Director: Ken Kwapis
Cast: Carroll Spinney, Jim Henson, Frank Oz, Dave Thomas
Have I Seen It Before?: That poor VHS copy we had never stood a chance. Smash cut to the 2000s, I find a copy wallowing quite unfairly in the five dollar DVD trough at the local Wal Mart. Watching it again, I was likely emotionally compromised, whether from being at a sensitive age, or having a normal amount of some substance pushing me along in that direction*.
Did I like it?: There is a tendency in children’s entertainment—especially feature films geared towards children—to eschew any sense of an auteur. The puppets of Sesame Street may have originated with Jim Henson, they were further refined by puppeteers like Frank Oz, Carroll Spinney, and Kevin Clash, and the program may have been nurtured through its first several decades by producer Joan Ganz Cooney. But I’ll be damned if I didn’t watch this film now, notice that a number of characters including Big Bird (Spinney) and Miss Finch** (Sally Kellerman) staring at the camera and expressing their frustration and bemusement, and couldn’t help but notice that director Ken Kwapis was forming the skills he would bring to bear twenty years later in the US version of The Office.
That, however, is only what I noticed on this particular viewing of the film. I’m brought back to it because of its pointedly cinematically literate. The film should have made 100 million in the box office, based soley on the notion of everyone’s favorite eight-foot-tall bird in the place of Cary Grant in that most famous sequence from North by Northwest (1959). Alas, it bombed and put the Children’s Television Workshop’s financial life in some jeopardy for the next few years.
It is fast paced—naturally to keep pace with a child’s waning attention, even in the 1980s—but never deigns to skip over real peril or stakes for the characters. The wants and needs of Big Bird that send him through the story are real, and he comes through the process having changed, realizing all the family he really needs or wants are at Sesame Street.
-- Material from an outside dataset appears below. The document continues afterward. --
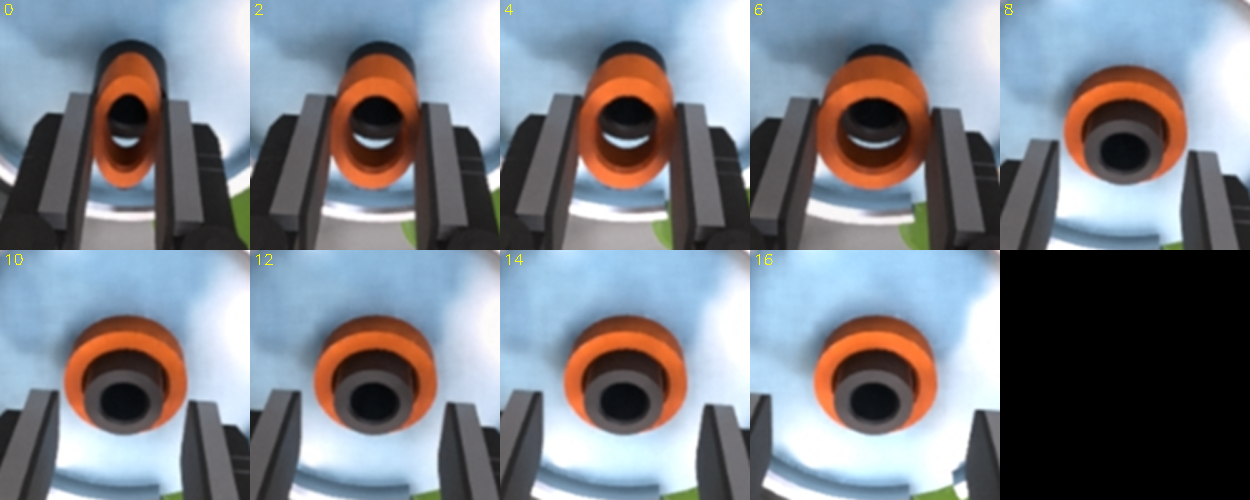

At the same time, Sesame Street’s selfless, almost unconscious, collective efforts to jump into action to find him are enough to send this reviewer to a point where faith in humanity may not be the craziest idea in the world.
With human society feeling like it might just possibly crumble or snap, I think we all may need to give this one a whirl in the DVD player again.
*Is this the first piece of writing about Sesame Street that alludes to the use of marijuana? Surely not…
**Every time I hear a mournful wail of that name, I am reminded that such calls became synonymous with “Oh no!” in my house for several years.